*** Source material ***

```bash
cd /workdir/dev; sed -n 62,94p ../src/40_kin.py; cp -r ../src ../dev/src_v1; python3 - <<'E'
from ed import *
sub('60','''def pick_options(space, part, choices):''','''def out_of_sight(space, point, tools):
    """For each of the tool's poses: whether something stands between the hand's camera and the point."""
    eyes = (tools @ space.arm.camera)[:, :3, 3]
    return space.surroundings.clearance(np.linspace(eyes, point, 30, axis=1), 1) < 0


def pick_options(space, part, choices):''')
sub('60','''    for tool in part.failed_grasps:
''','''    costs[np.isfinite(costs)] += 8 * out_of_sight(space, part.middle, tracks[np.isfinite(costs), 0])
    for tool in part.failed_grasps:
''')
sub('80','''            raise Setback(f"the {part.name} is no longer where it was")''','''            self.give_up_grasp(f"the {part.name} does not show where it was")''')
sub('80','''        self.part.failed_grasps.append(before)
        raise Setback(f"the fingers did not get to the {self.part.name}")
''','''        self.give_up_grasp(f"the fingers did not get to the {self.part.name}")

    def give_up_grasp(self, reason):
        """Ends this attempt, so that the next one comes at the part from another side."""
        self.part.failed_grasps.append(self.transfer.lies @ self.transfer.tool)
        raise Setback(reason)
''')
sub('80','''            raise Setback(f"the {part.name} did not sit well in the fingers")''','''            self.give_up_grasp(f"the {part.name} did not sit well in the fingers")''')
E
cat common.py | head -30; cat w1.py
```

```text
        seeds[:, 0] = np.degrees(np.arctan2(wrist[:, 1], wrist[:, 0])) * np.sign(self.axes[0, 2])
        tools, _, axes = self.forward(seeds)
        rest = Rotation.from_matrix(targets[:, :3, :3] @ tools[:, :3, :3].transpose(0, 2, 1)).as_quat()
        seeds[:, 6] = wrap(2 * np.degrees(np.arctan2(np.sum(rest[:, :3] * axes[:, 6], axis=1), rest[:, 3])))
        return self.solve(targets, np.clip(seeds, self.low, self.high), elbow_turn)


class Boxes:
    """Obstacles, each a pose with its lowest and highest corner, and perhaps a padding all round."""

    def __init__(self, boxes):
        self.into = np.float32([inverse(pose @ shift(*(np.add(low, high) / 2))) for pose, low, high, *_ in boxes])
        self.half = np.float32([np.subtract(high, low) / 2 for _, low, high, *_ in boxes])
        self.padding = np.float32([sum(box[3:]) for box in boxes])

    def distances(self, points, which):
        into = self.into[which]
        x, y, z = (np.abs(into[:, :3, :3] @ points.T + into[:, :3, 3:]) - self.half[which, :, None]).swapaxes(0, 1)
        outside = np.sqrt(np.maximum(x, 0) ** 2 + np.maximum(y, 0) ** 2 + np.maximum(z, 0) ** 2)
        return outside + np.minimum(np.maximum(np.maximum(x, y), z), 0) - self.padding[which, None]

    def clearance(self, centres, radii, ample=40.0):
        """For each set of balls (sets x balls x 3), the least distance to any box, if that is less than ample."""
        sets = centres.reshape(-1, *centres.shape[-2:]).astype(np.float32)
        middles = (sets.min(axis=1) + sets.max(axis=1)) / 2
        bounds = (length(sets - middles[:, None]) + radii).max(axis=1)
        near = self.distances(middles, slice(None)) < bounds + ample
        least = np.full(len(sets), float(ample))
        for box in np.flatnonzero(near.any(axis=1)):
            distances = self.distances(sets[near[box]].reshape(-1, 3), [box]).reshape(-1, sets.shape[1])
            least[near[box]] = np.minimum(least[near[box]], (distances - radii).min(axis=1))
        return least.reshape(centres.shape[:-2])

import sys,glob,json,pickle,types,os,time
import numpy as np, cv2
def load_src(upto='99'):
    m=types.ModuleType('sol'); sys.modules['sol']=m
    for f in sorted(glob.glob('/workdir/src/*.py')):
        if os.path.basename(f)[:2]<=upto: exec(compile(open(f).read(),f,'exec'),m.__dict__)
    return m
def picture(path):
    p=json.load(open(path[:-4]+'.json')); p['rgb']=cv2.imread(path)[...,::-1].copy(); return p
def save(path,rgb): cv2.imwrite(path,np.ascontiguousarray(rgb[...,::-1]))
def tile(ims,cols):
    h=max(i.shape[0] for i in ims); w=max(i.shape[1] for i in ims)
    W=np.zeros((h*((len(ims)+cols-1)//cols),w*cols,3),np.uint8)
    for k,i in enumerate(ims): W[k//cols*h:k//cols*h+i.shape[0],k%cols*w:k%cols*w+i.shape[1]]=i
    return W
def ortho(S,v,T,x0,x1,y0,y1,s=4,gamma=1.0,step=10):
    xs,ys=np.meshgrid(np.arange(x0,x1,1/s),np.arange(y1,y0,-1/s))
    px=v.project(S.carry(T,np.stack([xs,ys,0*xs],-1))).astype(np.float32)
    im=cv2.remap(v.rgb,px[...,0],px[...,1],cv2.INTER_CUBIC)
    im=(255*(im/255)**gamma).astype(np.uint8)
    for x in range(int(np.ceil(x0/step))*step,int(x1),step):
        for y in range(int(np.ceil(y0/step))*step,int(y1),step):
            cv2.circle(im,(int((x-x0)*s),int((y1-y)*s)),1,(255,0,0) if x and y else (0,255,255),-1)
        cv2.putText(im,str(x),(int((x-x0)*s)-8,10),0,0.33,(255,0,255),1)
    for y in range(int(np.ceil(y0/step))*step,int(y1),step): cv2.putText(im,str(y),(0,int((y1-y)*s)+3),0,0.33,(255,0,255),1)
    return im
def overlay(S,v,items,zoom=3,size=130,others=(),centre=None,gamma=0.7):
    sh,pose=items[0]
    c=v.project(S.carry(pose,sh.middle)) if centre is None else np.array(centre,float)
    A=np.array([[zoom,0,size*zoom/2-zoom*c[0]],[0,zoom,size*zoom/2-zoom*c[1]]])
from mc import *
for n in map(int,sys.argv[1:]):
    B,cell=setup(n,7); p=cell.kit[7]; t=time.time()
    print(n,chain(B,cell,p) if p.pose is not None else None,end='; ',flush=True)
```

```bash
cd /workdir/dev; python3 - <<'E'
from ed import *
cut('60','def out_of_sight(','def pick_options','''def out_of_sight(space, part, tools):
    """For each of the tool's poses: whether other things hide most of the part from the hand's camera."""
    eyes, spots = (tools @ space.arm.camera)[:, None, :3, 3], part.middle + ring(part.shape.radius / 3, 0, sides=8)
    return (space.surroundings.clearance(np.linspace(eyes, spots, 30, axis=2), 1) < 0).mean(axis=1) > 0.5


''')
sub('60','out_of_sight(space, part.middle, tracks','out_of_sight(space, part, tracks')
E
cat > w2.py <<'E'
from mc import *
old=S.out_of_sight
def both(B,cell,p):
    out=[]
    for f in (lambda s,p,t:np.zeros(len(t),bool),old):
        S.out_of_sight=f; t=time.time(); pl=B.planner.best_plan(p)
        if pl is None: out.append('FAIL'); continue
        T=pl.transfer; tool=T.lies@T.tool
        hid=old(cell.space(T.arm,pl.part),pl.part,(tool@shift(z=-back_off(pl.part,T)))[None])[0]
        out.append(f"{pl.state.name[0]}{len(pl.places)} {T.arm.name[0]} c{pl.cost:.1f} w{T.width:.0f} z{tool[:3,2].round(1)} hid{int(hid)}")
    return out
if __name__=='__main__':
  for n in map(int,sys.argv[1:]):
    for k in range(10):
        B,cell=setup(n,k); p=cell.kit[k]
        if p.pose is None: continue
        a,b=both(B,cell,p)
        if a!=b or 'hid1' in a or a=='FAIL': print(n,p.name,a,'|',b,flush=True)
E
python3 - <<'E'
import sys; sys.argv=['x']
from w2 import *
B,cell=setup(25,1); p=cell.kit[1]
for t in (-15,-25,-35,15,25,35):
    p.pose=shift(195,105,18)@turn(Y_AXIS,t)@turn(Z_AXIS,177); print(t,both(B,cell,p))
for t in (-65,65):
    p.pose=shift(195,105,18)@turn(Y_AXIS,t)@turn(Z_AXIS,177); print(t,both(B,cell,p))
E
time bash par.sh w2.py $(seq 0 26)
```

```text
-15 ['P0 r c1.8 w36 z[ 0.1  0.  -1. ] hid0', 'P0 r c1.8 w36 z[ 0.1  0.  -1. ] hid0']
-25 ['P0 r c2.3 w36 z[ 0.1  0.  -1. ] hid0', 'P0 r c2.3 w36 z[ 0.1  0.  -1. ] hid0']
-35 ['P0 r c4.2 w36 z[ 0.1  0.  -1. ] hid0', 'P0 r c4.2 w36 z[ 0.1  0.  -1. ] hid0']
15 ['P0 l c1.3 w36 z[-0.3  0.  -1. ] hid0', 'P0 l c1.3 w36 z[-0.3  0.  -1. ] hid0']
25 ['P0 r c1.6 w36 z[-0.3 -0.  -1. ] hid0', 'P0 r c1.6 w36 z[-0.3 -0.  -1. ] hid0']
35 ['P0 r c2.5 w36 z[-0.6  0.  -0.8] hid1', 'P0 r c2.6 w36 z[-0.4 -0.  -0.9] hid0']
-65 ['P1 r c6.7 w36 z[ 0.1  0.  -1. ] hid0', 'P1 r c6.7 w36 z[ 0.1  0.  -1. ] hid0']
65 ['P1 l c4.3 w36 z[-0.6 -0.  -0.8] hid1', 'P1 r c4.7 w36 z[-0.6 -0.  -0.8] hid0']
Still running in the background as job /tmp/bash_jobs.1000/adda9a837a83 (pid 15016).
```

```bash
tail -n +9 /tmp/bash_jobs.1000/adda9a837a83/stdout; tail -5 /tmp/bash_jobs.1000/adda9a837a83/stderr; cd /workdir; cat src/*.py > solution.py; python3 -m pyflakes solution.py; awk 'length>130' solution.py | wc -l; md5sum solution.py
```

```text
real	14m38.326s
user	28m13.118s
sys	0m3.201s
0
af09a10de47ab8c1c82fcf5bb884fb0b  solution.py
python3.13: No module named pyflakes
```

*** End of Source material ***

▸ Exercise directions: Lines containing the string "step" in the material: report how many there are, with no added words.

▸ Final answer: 4